"2013, the Year of the Snake... as in Caduceus"

Jan 7, 2013, 9:00 AM, Posted by Carole Pratt

Carole Pratt, DDS, is an alumna of the Robert Wood Johnson Foundation (RWJF) Health Policy Fellows program, where she worked in the office of Senator John D. Rockefeller (D-WV). Pratt was a practicing dentist in rural southwest Virginia for 32 years. This post is part of the "Health Care in 2013" series.

The Times Square ball has dropped, crisp new calendars have been affixed to office walls, and clean new agenda pages gape at us from computer screens, signaling prudent resolution makers that it is time to get serious about 2013. February 10 will mark another New Year, the beginning of the Chinese New Year festival ushering in the Year of the Snake. Parades will be held, people around the world will celebrate, and for a time at least, inherent fear of reptiles will be set aside.

In a century-long history that is somewhat convoluted, the American medical profession has come to be represented by the winged staff and serpent symbol, the Caduceus. So during 2013, the Year of the Snake, it may be no coincidence that things are looking up for the health care profession and the health of the nation in general. In its 2013 annual ranking, U.S. News & World Report announced the top ten most attractive jobs based on factors such as opportunity for employment, salary, work-life balance, and job security.  Six of the top ten spots were claimed by jobs in health care.

Recent headlines have announced welcome and sometimes surprising health news, with the National Survey on Drug Use and Health annual report from the Substance Abuse and Mental Health Services Administration.

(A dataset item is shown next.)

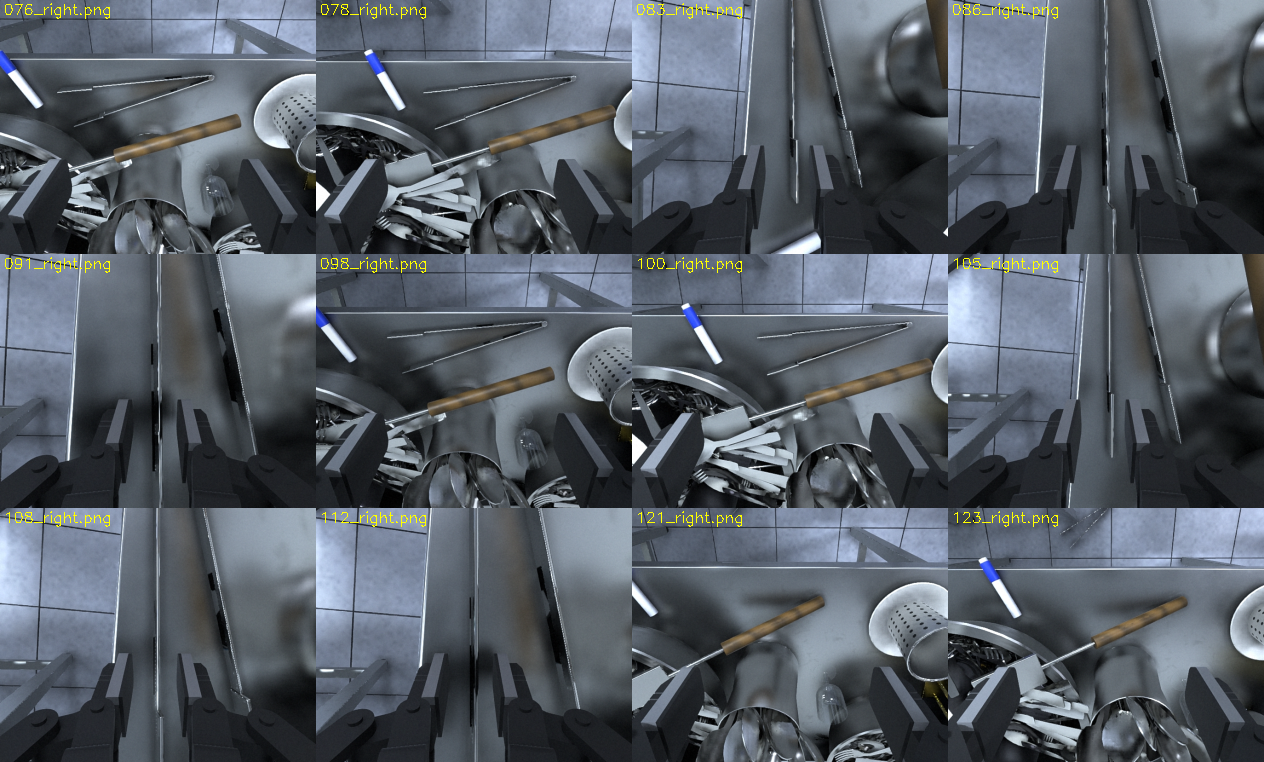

Hailed as evidence that the national strategy addressing the problems of substance abuse is beginning to pay off, declines were seen among young people in non-medical prescription drug use, binge drinking, and tobacco use.

Good news comes, too, in the difficult area of childhood obesity prevention with new data from several sources indicating a leveling off and even a modest decline in rates in certain areas of the country.  As small as these reductions are, they offer encouragement as the first signs of what is hoped to become a downward trajectory.

“Obamacare,” once considered the worst of health care epithets, is now part of the political lexicon, taken up by supporters as the country’s feeling toward difficult-to-understand health reform legislation becomes cautiously more sanguine. People across the country are finding things to like in the imperfect, complex Affordable Care Act (ACA). The middle class couple in Tennessee likes that their son attending college is now eligible to be covered by their health insurance plan until he is 26.  A retired schoolteacher in Indiana likes that she can have a cost-effective preventive medical examination annually with no out-of-pocket cost. Florida parents of a child who was born with a rare genetic disorder like that their insurance company cannot cancel their policy and discontinue treatment for their baby. Fiscally-minded people like the Congressional Budget Office projection that the ACA will lower both Medicare spending and future deficits.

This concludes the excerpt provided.